Cory momentarily forgot whether the caller or answerer was supposed to speak first. “Hello,” they said at the same time.

  “Hi, Dad, it’s me. Just checking in.”

  “Well, that’s astonishing. And to think your mother isn’t around to witness this rarest of terrestrial phenomena. Years from now, I’ll remember I was sitting at my desk, October 3, 2007, when my firstborn daughter, Cordy . . .”

  She hated that name. In high school her mom had vetoed Delia and Cory, insisting they were respectively “too similar to” and “not as pretty as” Deirdre, her sister’s name. She wished there were something worse to call him than Dad. “So yeah, how are things, Dad?”

  “Fine, thank you. Okay then, how much money are we talking?”

  “That is not fair, Dad.”

  “So then this is a social call?”

  “Whatever. Fine. You want me to get real? I do need money.”

  “That’s more like it.”

  “But not your money. I want to make money.”

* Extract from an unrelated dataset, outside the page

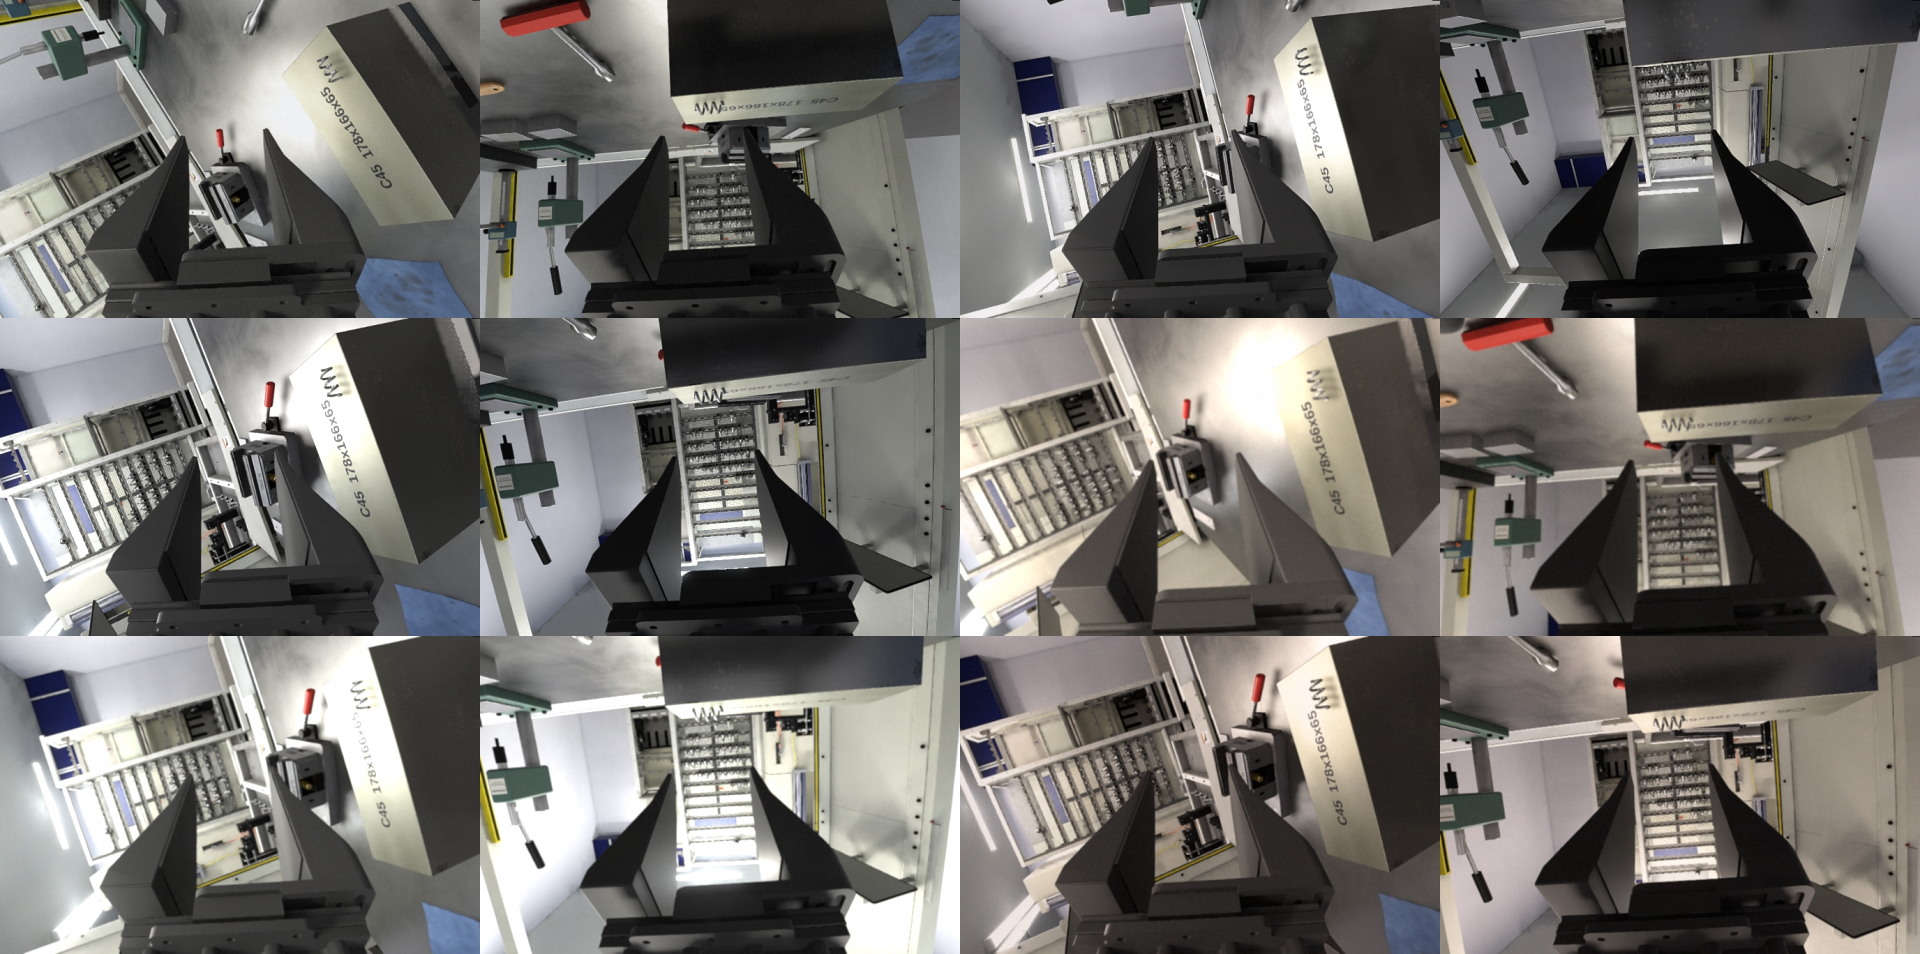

  “I thought you were allergic.”

  “Dad, can I explain?”

  She caught him up on Taren’s death and her promotion. She had no trouble admitting that Barr had the business mind, self-made in the heyday of deregulation. After graduating from Stanford, he’d sensed a bonanza in lifting things for wimpy undergrads and founded his moving company, Barr None. Six days a week he’d carried beds and bookcases, filling his palms with slivers of wood and metal under a half inch of craggy brown callus. He franchised across Northern California, adding all-Latino landscaping and all-female cleaning services, bolstered by a series of locally famous ads that featured Barr manually decimating fad items (Beanie Babies, Foreman grills, Pokémon cards) behind a blinking toll-free number. She knew the shady pragmatics of small business ownership had shaped his cynical realpolitik, but he really believed you could run a business without one moral fiber or protein of empathy, just know-how and can-do. How could he be so pro–manual labor and so anti-Labor? So nationalist and so antinationalization? Passionate about Latin but indifferent to Latinos? Cory, at least, had collective moral purpose; she had protein and fiber.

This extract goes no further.